TradingView charts show BTC’s price coiled in a tightening band between $72,000 and $76,000, with the range compression now in its tenth week.

The April 28 to 29 FOMC meeting is the next binary catalyst. A dovish pivot, however unlikely given recent inflation data, would blow through the $76,000 ceiling in minutes. A hawkish hold would likely test the lower bound of the range near $72,000.
Alphractal flagged that Bitcoin is approaching key on-chain cost resistance levels, specifically the True Market Mean Price and Short-Term Holder Realized Price. Historically, these zones have acted as resistance during bear markets, suggesting the $76,000 level has on-chain structural significance beyond simple technical analysis.
Bitcoin is approaching key on-chain cost resistance levels such as the True Market Mean Price and the STH Realized Price.
It is important to monitor this region, as historically these levels have acted as resistance during Bear Market phases.

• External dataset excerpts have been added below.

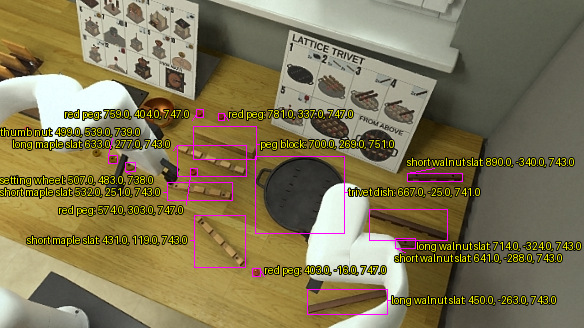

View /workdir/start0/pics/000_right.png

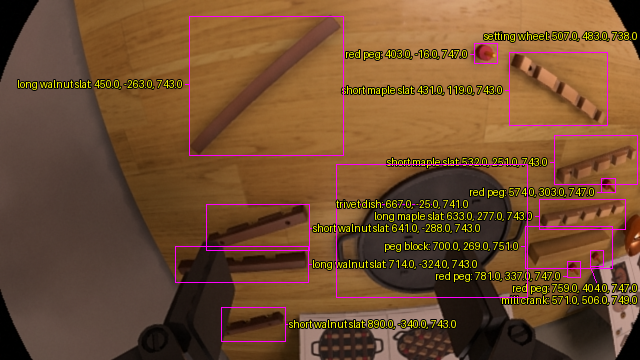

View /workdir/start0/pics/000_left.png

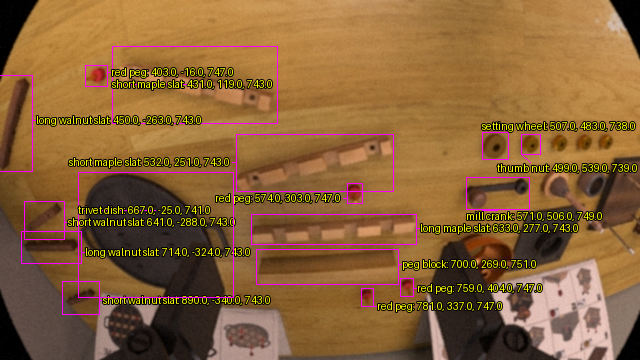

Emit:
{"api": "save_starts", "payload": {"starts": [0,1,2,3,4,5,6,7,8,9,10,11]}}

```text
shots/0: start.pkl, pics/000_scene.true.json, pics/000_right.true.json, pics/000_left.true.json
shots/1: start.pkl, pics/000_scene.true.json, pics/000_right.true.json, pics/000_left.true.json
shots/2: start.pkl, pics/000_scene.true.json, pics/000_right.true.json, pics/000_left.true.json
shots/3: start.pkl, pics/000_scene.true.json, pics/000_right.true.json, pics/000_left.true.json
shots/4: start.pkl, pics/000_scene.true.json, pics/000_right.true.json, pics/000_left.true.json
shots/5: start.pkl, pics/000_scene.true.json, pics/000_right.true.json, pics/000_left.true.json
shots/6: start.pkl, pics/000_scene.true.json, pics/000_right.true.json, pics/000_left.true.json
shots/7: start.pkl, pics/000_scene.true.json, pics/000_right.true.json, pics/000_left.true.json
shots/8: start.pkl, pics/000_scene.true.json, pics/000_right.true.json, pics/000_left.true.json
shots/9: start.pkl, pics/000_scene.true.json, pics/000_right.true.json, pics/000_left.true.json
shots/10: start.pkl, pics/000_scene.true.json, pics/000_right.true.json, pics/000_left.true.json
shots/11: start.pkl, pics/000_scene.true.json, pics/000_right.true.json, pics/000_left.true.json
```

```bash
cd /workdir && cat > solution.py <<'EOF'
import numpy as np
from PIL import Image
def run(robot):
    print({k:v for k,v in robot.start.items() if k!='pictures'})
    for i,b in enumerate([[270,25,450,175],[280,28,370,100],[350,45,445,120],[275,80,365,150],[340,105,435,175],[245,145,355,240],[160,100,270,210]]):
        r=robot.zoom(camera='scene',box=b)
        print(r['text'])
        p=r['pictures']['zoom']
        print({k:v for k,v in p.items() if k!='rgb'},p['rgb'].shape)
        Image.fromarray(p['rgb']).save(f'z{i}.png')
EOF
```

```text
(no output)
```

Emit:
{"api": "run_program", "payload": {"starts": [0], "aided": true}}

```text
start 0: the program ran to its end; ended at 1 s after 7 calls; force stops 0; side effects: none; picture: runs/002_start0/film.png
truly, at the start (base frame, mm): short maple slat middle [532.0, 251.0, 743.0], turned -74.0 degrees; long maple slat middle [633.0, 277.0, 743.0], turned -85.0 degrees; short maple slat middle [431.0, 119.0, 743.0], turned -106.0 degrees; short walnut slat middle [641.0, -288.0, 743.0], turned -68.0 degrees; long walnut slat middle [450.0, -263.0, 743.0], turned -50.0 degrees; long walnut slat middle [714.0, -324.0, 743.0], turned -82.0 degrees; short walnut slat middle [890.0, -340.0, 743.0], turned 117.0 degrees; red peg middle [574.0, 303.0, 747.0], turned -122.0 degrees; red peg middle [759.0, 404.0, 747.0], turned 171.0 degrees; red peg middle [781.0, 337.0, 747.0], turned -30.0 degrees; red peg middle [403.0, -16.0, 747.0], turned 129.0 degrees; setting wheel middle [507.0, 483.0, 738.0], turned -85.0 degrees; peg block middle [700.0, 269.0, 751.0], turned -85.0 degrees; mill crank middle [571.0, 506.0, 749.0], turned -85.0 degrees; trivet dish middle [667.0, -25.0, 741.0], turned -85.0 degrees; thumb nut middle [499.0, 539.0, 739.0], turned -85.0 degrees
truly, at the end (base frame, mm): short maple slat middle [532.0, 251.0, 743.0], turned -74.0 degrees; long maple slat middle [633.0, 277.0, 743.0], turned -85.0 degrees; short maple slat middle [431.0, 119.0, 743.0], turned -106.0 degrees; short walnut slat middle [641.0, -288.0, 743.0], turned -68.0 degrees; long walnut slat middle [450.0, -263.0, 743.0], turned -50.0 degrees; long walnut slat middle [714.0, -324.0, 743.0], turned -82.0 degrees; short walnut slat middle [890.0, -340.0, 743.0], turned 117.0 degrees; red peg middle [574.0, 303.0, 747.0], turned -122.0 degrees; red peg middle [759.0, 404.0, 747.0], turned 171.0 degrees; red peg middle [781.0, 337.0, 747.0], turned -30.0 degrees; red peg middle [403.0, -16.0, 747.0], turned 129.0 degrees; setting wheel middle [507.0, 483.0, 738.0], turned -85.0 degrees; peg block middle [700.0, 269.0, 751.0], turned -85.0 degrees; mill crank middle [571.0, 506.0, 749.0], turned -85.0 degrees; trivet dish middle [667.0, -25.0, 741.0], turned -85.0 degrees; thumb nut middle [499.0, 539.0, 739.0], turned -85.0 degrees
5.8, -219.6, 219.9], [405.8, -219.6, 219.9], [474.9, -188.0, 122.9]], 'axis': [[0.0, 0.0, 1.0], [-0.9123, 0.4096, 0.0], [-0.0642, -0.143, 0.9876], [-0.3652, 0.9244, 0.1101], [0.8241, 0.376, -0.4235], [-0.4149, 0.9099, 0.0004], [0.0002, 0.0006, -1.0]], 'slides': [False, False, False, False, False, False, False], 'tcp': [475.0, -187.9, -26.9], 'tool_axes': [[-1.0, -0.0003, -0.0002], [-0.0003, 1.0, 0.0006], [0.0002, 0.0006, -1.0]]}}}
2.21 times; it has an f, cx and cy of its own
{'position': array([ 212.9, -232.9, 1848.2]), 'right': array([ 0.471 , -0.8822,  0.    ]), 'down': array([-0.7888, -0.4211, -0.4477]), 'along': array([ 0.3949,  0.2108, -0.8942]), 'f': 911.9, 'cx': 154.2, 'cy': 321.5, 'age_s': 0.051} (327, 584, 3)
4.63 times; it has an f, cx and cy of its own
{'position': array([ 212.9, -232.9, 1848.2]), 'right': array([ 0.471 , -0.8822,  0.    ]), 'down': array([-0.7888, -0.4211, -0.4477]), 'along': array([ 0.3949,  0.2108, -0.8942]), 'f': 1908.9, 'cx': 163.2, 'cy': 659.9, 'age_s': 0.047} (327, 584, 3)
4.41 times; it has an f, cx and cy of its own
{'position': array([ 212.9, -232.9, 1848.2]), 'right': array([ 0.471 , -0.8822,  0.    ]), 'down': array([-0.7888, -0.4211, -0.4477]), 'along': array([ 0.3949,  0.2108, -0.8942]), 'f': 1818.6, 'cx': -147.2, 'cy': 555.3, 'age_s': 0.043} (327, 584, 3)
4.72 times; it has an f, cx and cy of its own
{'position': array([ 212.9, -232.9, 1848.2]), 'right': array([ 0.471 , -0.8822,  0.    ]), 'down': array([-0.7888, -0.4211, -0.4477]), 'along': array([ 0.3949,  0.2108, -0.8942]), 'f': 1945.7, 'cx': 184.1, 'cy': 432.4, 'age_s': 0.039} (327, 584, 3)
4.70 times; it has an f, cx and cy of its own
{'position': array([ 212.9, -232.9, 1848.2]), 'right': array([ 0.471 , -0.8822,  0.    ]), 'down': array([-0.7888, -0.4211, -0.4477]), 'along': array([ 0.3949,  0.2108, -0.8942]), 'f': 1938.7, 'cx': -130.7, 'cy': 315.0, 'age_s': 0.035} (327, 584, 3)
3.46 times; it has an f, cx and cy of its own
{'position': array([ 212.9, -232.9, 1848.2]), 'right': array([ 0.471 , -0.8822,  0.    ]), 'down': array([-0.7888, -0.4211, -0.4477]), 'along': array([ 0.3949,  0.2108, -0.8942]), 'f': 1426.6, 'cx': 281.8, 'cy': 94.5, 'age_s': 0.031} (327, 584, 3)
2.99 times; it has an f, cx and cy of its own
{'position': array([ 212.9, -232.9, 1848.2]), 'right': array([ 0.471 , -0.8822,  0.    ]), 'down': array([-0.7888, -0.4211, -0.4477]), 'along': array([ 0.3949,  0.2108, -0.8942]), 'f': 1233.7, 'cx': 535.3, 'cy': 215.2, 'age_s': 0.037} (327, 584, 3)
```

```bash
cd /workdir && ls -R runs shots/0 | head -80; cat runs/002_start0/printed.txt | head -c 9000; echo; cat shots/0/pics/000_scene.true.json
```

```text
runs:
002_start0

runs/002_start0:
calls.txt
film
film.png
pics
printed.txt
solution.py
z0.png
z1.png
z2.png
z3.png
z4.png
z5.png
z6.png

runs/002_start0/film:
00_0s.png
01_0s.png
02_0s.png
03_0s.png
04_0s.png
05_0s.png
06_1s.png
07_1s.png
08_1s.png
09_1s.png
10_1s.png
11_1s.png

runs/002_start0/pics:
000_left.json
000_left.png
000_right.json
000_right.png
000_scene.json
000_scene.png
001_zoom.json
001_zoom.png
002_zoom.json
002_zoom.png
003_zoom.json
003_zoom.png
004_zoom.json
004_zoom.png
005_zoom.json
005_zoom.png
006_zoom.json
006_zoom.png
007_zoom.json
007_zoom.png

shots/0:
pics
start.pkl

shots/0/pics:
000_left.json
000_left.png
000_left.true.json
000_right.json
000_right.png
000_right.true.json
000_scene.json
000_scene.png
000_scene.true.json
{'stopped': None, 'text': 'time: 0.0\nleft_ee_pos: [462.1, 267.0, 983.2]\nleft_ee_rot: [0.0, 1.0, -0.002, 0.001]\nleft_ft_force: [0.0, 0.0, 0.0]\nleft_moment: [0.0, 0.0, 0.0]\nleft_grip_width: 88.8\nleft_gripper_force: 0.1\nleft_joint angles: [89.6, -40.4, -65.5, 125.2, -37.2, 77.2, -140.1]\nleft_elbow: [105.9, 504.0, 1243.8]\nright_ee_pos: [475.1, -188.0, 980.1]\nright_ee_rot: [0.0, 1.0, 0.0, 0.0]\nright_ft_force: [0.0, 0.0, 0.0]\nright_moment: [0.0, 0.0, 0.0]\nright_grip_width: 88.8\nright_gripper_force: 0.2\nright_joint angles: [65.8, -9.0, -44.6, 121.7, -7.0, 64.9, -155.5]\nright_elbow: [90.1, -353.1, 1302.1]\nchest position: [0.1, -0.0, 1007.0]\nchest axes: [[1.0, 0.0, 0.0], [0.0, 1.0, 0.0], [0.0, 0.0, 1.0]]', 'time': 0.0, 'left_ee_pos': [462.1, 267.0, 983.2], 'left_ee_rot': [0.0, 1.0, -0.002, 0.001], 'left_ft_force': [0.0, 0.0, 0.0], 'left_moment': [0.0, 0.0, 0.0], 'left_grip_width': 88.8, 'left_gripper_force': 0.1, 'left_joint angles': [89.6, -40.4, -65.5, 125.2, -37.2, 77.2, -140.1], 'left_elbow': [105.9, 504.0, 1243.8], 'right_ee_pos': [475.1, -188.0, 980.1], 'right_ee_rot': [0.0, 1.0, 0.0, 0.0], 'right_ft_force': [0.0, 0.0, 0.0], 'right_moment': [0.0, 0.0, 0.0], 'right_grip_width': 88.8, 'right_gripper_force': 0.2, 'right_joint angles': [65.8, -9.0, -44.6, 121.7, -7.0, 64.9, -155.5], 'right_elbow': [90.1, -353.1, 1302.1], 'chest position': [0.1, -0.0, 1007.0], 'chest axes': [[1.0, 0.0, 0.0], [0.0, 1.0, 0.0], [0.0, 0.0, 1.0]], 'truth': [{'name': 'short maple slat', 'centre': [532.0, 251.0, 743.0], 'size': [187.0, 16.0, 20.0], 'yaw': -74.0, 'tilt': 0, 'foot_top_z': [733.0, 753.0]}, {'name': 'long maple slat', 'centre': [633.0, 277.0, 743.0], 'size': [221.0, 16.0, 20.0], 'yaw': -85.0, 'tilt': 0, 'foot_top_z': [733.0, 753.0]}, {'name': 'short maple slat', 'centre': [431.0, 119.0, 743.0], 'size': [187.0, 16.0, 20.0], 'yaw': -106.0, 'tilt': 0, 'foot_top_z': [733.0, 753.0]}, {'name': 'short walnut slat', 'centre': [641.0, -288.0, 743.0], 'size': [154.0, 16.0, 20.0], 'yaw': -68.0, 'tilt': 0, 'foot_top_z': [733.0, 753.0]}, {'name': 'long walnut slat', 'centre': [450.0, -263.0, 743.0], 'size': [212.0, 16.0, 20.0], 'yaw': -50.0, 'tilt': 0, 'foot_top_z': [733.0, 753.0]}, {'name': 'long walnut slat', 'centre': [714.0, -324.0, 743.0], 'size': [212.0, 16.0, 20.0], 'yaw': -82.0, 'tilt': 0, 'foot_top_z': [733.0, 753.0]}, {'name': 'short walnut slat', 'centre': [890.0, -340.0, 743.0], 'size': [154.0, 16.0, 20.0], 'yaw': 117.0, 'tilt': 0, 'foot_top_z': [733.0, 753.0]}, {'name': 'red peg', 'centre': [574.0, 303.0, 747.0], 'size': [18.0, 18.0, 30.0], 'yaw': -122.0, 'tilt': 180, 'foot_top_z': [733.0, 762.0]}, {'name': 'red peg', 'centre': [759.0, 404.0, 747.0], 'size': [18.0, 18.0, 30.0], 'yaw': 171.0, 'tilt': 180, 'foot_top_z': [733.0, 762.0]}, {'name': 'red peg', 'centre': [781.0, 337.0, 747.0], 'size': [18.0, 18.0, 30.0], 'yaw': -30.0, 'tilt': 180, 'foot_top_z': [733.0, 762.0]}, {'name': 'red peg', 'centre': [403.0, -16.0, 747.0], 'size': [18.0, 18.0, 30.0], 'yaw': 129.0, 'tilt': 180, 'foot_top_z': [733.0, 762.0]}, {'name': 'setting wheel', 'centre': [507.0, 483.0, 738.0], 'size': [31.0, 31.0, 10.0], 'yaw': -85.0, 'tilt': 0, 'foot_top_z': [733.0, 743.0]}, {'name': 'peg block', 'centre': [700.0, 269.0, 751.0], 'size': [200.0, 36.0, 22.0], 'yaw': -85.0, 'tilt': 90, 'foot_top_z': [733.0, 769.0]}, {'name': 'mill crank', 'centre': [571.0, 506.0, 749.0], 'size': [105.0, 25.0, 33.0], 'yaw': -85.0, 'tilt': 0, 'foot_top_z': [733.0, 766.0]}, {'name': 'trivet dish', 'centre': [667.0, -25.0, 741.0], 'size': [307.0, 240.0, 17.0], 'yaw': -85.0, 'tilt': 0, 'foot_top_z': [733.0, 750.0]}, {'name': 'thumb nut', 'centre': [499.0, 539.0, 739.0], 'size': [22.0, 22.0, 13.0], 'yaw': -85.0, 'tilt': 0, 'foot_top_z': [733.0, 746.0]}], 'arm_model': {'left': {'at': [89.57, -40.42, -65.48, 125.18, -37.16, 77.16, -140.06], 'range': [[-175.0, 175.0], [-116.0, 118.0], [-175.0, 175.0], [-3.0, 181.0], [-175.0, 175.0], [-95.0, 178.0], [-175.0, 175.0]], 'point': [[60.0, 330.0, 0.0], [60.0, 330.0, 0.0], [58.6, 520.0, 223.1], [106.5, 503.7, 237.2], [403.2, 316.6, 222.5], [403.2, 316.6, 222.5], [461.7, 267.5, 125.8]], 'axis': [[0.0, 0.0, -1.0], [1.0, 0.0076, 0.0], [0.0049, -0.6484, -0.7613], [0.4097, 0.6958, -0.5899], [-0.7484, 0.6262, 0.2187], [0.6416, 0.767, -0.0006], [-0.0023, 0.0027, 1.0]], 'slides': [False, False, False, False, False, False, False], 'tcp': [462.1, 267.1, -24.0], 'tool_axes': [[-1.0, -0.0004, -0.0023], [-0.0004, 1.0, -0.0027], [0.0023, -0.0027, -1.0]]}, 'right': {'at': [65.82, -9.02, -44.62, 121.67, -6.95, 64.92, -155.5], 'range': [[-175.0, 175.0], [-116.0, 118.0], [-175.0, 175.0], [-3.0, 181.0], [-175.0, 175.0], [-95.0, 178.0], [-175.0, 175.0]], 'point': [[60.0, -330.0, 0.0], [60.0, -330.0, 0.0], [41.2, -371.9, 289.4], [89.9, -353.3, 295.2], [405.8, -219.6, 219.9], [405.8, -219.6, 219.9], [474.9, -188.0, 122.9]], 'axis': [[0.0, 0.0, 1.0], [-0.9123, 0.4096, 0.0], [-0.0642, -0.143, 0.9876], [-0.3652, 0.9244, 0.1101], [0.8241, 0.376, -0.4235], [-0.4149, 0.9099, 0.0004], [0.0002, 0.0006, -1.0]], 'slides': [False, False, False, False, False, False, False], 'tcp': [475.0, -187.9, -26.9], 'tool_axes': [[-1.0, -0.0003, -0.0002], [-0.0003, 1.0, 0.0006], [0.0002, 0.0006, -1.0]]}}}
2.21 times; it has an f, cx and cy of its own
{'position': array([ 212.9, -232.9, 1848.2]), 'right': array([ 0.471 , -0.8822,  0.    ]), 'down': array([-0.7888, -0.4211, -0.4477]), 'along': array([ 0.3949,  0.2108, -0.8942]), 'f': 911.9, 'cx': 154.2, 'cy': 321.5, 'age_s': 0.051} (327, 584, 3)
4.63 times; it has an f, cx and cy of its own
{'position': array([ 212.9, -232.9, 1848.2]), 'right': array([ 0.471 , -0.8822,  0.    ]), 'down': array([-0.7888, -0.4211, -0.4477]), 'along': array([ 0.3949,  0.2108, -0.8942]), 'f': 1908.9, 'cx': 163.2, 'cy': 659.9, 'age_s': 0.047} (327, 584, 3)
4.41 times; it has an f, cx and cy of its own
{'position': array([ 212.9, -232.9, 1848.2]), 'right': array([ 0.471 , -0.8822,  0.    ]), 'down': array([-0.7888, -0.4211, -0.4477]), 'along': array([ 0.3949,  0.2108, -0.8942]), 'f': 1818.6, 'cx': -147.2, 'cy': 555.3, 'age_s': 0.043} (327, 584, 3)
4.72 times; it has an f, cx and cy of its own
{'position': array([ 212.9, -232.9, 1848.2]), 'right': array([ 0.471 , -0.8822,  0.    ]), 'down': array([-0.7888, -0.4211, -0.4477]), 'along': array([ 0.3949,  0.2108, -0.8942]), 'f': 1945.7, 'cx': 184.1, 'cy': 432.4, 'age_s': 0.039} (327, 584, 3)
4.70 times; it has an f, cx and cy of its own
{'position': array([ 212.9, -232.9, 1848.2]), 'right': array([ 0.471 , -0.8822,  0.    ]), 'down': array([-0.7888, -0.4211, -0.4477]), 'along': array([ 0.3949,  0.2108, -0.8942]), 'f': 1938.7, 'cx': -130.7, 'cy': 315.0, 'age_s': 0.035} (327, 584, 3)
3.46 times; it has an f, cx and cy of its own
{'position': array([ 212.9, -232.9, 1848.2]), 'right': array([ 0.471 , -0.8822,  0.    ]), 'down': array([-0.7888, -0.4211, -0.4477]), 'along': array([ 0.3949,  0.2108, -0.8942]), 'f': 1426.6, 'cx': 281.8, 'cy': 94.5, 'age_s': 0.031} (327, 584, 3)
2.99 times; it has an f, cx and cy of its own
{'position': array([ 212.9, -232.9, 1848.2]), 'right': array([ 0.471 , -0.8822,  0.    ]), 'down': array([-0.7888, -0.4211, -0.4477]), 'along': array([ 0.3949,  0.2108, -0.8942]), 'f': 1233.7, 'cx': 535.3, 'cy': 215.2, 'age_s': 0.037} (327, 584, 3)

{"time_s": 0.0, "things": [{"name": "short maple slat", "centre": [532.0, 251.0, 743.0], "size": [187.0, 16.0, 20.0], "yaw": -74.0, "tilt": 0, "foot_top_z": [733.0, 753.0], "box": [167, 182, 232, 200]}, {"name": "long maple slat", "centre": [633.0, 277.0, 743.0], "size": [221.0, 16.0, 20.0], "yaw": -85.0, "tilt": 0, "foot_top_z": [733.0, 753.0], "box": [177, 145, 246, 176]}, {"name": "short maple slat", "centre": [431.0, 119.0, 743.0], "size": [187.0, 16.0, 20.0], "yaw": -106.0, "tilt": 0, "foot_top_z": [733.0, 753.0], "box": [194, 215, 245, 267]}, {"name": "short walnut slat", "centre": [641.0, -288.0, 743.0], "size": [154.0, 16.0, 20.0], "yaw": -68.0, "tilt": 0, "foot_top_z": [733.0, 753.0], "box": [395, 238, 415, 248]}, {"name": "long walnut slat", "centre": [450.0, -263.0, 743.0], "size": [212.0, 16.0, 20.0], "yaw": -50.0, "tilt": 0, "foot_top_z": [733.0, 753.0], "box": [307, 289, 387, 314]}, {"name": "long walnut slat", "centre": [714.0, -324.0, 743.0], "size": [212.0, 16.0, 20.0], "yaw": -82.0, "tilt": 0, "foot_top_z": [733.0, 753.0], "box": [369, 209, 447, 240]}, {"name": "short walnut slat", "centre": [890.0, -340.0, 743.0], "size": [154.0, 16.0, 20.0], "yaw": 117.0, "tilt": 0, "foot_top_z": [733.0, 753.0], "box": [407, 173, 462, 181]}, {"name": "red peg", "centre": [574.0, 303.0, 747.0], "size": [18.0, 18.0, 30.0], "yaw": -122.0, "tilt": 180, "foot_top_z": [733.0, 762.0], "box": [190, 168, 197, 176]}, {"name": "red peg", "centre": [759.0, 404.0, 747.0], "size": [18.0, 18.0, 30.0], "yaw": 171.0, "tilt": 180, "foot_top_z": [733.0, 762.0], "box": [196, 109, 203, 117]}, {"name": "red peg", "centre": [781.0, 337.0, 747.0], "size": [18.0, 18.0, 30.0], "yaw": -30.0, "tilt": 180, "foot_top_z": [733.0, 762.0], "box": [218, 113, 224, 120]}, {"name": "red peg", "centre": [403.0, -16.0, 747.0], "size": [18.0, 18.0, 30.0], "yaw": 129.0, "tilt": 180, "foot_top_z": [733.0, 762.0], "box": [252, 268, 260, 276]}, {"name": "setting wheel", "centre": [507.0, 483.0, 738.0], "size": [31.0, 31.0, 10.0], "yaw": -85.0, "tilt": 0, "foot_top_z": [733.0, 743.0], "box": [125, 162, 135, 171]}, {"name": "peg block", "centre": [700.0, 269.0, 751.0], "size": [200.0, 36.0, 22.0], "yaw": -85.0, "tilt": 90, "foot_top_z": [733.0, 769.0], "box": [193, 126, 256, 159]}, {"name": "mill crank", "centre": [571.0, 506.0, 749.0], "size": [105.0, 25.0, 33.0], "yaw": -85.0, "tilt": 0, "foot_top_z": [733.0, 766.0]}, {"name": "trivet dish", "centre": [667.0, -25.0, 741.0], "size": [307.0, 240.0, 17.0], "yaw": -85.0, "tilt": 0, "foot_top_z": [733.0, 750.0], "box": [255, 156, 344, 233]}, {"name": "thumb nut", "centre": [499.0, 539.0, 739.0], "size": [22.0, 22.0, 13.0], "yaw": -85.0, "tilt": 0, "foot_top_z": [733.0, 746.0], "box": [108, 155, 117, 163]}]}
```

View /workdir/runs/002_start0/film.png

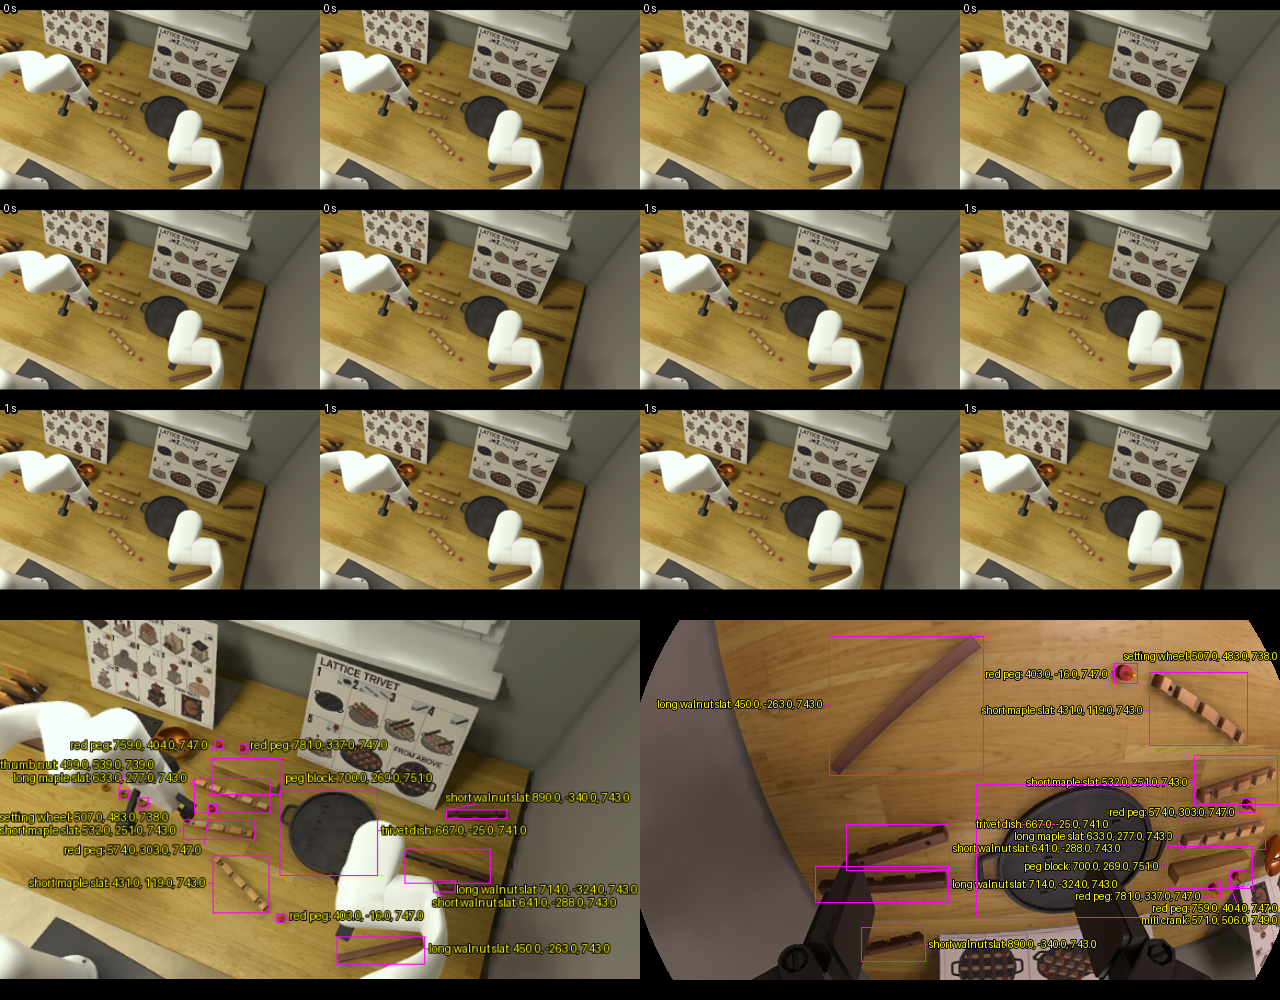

See more at https://t.co/MgcOqab771 pic.twitter.com/q2lsp81FBW
— Alphractal (@Alphractal) April 14, 2026
For traders, the setup is rare. History shows that when funding rates stay negative this long, the resolution tends to be violent. The direction of that resolution is the question. K33’s historical analogs suggest upside. The macro backdrop suggests caution.
BTC has spent two months trapped below $76,000. The pressure is building. Whether it releases as a squeeze higher or a retest of $72,000 will likely be decided by the Fed’s late-April meeting and whatever the Senate does with the CLARITY Act. Until then, the range holds.